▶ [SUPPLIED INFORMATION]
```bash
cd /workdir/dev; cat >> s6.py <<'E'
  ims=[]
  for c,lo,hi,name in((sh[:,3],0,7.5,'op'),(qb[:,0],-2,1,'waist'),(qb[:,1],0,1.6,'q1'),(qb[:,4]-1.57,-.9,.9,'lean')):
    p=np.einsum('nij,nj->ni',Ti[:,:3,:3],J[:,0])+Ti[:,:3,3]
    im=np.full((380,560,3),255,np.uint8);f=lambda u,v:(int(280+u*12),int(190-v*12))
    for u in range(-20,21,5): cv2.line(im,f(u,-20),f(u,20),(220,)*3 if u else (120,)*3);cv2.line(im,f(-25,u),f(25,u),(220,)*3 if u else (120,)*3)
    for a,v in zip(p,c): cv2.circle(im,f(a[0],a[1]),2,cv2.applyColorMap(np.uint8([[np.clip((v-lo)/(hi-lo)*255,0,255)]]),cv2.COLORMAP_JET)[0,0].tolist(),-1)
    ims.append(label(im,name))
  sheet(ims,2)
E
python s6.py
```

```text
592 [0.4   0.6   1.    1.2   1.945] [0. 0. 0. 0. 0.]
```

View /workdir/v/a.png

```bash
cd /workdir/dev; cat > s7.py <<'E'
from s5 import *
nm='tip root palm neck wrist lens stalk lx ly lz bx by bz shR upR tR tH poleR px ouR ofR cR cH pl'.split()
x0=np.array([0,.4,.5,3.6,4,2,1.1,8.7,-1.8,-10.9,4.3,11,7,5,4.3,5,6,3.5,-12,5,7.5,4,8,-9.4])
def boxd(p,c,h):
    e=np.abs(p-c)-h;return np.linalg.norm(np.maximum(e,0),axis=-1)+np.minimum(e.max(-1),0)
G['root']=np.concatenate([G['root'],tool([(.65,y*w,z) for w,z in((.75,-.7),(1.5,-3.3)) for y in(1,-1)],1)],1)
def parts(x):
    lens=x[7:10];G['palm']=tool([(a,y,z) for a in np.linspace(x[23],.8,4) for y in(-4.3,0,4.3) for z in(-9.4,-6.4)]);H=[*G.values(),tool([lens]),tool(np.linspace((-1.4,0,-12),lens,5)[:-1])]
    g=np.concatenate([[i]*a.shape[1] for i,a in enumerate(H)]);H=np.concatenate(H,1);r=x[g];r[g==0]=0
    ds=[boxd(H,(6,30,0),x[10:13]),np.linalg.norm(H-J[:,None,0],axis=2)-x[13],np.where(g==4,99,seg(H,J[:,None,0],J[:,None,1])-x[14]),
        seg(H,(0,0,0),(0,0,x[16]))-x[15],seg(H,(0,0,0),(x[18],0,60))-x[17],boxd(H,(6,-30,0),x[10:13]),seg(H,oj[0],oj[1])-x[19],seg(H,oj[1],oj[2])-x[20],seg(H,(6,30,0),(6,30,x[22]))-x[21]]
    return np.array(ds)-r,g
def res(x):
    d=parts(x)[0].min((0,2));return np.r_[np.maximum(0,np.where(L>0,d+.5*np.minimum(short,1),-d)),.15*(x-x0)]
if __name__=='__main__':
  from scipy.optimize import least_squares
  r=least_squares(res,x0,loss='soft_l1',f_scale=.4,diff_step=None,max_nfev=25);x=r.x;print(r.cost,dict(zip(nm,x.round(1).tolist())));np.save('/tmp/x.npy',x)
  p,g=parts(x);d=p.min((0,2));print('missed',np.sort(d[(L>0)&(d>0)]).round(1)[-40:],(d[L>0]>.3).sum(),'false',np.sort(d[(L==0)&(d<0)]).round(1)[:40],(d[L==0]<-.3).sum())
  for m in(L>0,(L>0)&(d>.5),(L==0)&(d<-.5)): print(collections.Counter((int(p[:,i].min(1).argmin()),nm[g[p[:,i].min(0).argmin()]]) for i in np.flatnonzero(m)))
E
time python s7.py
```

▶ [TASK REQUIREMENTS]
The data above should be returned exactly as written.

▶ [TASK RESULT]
```bash
cd /workdir/dev; cat >> s6.py <<'E'
  ims=[]
  for c,lo,hi,name in((sh[:,3],0,7.5,'op'),(qb[:,0],-2,1,'waist'),(qb[:,1],0,1.6,'q1'),(qb[:,4]-1.57,-.9,.9,'lean')):
    p=np.einsum('nij,nj->ni',Ti[:,:3,:3],J[:,0])+Ti[:,:3,3]
    im=np.full((380,560,3),255,np.uint8);f=lambda u,v:(int(280+u*12),int(190-v*12))
    for u in range(-20,21,5): cv2.line(im,f(u,-20),f(u,20),(220,)*3 if u else (120,)*3);cv2.line(im,f(-25,u),f(25,u),(220,)*3 if u else (120,)*3)
    for a,v in zip(p,c): cv2.circle(im,f(a[0],a[1]),2,cv2.applyColorMap(np.uint8([[np.clip((v-lo)/(hi-lo)*255,0,255)]]),cv2.COLORMAP_JET)[0,0].tolist(),-1)
    ims.append(label(im,name))
  sheet(ims,2)
E
python s6.py
```

```text
592 [0.4   0.6   1.    1.2   1.945] [0. 0. 0. 0. 0.]
```

View /workdir/v/a.png

```bash
cd /workdir/dev; cat > s7.py <<'E'
from s5 import *
nm='tip root palm neck wrist lens stalk lx ly lz bx by bz shR upR tR tH poleR px ouR ofR cR cH pl'.split()
x0=np.array([0,.4,.5,3.6,4,2,1.1,8.7,-1.8,-10.9,4.3,11,7,5,4.3,5,6,3.5,-12,5,7.5,4,8,-9.4])
def boxd(p,c,h):
    e=np.abs(p-c)-h;return np.linalg.norm(np.maximum(e,0),axis=-1)+np.minimum(e.max(-1),0)
G['root']=np.concatenate([G['root'],tool([(.65,y*w,z) for w,z in((.75,-.7),(1.5,-3.3)) for y in(1,-1)],1)],1)
def parts(x):
    lens=x[7:10];G['palm']=tool([(a,y,z) for a in np.linspace(x[23],.8,4) for y in(-4.3,0,4.3) for z in(-9.4,-6.4)]);H=[*G.values(),tool([lens]),tool(np.linspace((-1.4,0,-12),lens,5)[:-1])]
    g=np.concatenate([[i]*a.shape[1] for i,a in enumerate(H)]);H=np.concatenate(H,1);r=x[g];r[g==0]=0
    ds=[boxd(H,(6,30,0),x[10:13]),np.linalg.norm(H-J[:,None,0],axis=2)-x[13],np.where(g==4,99,seg(H,J[:,None,0],J[:,None,1])-x[14]),
        seg(H,(0,0,0),(0,0,x[16]))-x[15],seg(H,(0,0,0),(x[18],0,60))-x[17],boxd(H,(6,-30,0),x[10:13]),seg(H,oj[0],oj[1])-x[19],seg(H,oj[1],oj[2])-x[20],seg(H,(6,30,0),(6,30,x[22]))-x[21]]
    return np.array(ds)-r,g
def res(x):
    d=parts(x)[0].min((0,2));return np.r_[np.maximum(0,np.where(L>0,d+.5*np.minimum(short,1),-d)),.15*(x-x0)]
if __name__=='__main__':
  from scipy.optimize import least_squares
  r=least_squares(res,x0,loss='soft_l1',f_scale=.4,diff_step=None,max_nfev=25);x=r.x;print(r.cost,dict(zip(nm,x.round(1).tolist())));np.save('/tmp/x.npy',x)
  p,g=parts(x);d=p.min((0,2));print('missed',np.sort(d[(L>0)&(d>0)]).round(1)[-40:],(d[L>0]>.3).sum(),'false',np.sort(d[(L==0)&(d<0)]).round(1)[:40],(d[L==0]<-.3).sum())
  for m in(L>0,(L>0)&(d>.5),(L==0)&(d<-.5)): print(collections.Counter((int(p[:,i].min(1).argmin()),nm[g[p[:,i].min(0).argmin()]]) for i in np.flatnonzero(m)))
E
time python s7.py
```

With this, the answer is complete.